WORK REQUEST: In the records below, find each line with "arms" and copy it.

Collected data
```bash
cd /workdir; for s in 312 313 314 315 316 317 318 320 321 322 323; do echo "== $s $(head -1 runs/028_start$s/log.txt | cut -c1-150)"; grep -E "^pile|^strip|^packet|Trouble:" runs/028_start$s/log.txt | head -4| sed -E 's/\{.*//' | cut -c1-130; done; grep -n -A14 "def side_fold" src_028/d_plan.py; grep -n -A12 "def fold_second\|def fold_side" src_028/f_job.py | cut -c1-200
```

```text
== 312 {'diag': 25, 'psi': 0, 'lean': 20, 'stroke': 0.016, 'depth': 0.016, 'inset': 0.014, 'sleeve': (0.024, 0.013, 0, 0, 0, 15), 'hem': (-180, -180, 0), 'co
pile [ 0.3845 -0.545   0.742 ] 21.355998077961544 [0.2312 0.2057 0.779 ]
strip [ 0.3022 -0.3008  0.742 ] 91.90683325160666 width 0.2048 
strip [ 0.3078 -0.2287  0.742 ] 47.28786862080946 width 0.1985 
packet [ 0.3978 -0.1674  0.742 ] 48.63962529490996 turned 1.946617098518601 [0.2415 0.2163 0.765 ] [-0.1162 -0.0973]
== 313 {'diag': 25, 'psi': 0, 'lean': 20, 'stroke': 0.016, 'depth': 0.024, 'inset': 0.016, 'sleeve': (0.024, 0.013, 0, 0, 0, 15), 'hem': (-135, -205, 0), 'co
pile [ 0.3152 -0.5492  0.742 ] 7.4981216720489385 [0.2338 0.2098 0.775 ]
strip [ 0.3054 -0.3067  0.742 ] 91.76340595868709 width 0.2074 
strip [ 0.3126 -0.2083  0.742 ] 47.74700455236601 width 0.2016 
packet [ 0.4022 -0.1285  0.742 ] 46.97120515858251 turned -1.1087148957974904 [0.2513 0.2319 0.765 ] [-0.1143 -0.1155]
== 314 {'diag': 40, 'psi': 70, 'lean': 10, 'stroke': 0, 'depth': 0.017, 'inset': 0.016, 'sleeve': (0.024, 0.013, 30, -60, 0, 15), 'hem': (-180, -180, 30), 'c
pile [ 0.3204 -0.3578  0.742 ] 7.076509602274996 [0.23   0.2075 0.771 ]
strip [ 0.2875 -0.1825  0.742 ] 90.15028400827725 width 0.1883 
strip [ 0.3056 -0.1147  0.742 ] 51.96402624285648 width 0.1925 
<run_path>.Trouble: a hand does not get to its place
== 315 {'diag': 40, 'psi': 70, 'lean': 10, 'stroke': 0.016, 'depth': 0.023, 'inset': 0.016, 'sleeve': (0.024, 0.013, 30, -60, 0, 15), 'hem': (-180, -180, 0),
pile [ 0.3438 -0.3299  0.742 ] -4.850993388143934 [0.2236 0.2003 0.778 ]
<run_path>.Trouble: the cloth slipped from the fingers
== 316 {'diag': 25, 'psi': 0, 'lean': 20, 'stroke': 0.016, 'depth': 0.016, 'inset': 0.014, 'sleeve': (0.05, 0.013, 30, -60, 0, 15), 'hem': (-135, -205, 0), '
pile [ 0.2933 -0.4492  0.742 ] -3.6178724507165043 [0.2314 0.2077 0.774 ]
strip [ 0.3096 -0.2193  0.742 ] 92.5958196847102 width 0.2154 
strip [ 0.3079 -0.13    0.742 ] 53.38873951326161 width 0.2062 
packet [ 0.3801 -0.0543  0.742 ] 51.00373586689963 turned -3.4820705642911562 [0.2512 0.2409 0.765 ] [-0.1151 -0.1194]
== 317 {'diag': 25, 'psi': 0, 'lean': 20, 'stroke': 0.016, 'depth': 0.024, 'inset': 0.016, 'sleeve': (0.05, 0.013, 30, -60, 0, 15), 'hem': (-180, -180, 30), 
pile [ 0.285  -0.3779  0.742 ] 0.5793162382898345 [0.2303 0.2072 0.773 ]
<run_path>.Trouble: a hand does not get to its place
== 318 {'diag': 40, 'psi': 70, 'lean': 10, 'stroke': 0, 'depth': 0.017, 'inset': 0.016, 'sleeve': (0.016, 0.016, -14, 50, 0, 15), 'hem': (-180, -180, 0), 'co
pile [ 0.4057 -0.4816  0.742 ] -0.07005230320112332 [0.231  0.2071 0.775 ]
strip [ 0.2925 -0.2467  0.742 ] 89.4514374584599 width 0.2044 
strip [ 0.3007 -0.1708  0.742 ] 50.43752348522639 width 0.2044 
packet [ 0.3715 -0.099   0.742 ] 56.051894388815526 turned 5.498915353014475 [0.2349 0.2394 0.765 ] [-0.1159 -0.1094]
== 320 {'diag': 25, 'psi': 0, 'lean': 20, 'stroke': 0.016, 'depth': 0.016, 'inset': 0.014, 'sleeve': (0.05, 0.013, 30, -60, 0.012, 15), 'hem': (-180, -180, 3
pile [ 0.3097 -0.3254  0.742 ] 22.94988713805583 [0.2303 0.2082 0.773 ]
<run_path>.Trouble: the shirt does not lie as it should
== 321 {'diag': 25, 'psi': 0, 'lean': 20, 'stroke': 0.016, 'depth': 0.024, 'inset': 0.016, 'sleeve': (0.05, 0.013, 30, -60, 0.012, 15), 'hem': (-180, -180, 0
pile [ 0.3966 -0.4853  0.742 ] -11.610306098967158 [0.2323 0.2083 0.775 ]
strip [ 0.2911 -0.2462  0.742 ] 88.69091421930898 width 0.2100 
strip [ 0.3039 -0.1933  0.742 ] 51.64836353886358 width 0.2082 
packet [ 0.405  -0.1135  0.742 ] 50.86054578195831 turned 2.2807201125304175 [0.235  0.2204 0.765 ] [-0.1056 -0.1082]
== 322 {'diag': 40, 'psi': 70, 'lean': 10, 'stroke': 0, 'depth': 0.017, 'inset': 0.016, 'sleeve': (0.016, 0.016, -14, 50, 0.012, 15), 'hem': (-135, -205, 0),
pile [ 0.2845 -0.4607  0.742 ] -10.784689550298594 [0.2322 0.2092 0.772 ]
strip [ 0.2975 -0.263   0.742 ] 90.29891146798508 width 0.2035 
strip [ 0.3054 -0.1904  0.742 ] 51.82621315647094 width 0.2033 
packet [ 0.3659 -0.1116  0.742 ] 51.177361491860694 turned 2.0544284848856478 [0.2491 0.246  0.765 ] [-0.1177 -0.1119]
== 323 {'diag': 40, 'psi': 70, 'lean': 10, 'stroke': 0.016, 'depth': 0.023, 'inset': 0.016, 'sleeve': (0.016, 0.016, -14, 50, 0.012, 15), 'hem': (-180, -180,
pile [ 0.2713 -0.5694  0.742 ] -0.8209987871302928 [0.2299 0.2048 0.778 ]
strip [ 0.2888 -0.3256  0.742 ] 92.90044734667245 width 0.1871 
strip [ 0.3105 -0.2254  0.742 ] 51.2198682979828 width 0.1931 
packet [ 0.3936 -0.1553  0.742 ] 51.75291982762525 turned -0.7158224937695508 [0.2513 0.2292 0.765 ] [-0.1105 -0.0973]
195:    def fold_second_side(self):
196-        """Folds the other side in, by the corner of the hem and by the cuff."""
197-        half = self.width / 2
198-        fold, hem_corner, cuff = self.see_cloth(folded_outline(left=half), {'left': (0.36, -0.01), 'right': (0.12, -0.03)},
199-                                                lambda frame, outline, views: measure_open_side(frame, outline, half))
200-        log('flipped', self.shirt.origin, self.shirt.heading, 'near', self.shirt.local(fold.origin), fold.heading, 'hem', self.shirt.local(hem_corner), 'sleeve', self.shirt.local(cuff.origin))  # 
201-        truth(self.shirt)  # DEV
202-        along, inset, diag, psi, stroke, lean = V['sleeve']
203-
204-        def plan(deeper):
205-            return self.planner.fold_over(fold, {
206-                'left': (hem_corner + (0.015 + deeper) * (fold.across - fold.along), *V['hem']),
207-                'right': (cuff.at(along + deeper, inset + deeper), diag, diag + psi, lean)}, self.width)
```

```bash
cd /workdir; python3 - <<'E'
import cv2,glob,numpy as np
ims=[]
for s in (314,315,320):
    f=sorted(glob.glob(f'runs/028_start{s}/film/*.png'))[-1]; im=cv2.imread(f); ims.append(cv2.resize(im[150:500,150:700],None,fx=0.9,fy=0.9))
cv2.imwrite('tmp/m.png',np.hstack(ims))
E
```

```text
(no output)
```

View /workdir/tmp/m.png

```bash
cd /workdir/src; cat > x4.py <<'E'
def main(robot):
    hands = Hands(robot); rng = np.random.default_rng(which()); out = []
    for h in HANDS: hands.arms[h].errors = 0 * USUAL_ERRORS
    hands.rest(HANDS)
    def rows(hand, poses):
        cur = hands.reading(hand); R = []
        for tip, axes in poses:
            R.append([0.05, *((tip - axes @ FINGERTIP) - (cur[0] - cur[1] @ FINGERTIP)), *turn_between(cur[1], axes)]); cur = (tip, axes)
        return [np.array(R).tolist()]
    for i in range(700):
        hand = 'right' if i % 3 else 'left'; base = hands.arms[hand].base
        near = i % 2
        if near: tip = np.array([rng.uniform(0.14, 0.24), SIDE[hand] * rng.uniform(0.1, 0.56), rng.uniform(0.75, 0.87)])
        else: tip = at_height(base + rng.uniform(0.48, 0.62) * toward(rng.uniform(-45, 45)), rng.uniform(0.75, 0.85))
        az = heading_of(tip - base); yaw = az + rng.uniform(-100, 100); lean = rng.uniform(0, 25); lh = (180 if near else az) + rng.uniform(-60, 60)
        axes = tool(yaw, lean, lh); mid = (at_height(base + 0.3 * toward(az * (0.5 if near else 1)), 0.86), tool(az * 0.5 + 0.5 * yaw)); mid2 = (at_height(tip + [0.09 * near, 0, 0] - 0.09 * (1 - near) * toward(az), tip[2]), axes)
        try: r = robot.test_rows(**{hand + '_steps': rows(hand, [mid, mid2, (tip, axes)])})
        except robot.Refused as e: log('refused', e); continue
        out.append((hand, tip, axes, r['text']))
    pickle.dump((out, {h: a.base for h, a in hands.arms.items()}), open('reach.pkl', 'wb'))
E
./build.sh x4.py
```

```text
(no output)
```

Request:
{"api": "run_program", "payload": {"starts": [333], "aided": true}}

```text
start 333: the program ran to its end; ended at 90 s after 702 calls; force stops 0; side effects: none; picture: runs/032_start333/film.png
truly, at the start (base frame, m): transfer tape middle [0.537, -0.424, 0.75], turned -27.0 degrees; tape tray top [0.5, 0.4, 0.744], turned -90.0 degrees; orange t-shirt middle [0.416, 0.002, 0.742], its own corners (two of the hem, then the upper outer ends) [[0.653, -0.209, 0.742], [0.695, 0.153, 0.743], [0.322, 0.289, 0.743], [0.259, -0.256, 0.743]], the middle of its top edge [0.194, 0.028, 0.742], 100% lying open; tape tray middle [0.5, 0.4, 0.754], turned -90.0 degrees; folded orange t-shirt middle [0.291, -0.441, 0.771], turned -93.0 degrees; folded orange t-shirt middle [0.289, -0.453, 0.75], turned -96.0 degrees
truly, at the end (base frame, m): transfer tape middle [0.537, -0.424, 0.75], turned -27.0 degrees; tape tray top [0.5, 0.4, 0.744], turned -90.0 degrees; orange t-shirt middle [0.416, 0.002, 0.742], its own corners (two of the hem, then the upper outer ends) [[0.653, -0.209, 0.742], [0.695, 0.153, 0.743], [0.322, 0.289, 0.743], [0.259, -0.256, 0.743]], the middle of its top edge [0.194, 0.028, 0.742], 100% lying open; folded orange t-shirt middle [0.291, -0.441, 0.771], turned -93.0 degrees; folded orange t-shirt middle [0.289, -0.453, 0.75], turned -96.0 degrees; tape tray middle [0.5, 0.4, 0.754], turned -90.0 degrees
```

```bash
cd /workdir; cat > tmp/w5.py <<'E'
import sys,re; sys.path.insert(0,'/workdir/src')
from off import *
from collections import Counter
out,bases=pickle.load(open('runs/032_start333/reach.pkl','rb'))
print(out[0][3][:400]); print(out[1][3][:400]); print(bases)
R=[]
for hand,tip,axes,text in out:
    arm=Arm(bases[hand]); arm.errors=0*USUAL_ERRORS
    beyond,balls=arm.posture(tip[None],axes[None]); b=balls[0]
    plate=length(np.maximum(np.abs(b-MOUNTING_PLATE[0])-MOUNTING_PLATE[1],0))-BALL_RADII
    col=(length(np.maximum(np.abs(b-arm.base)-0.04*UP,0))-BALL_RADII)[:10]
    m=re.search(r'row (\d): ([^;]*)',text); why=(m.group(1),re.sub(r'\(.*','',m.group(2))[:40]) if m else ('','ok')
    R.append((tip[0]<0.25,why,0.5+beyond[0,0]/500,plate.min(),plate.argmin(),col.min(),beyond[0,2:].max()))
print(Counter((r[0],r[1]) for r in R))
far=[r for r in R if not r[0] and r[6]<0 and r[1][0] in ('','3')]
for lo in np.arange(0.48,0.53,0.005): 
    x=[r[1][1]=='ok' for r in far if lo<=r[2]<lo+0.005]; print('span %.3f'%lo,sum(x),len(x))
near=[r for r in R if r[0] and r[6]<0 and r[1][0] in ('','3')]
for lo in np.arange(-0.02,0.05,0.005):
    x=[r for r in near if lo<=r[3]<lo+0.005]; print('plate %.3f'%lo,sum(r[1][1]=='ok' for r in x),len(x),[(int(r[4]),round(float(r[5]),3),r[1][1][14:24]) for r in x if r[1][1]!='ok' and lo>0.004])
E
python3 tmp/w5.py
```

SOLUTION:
    for h in HANDS: hands.arms[h].errors = 0 * USUAL_ERRORS
        hand = 'right' if i % 3 else 'left'; base = hands.arms[hand].base
    pickle.dump((out, {h: a.base for h, a in hands.arms.items()}), open('reach.pkl', 'wb'))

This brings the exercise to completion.